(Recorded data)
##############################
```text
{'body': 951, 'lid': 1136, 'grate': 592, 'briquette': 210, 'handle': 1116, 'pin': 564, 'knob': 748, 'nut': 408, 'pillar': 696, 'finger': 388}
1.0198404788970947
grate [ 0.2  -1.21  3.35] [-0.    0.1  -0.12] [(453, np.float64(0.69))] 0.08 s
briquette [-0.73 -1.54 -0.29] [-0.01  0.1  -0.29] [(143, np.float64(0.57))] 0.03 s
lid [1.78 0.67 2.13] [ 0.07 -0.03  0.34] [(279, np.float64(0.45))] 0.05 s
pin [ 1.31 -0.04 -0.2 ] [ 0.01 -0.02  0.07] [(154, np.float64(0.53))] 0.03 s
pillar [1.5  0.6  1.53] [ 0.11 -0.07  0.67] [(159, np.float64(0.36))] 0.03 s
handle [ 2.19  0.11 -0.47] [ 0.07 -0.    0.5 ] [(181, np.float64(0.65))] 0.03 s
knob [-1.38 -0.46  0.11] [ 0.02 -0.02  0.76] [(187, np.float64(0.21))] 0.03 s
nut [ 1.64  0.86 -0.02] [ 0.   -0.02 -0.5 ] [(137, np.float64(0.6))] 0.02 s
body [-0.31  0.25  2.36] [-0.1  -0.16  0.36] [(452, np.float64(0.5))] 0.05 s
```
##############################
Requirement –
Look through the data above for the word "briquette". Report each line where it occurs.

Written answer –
{'body': 951, 'lid': 1136, 'grate': 592, 'briquette': 210, 'handle': 1116, 'pin': 564, 'knob': 748, 'nut': 408, 'pillar': 696, 'finger': 388}
briquette [-0.73 -1.54 -0.29] [-0.01  0.1  -0.29] [(143, np.float64(0.57))] 0.03 s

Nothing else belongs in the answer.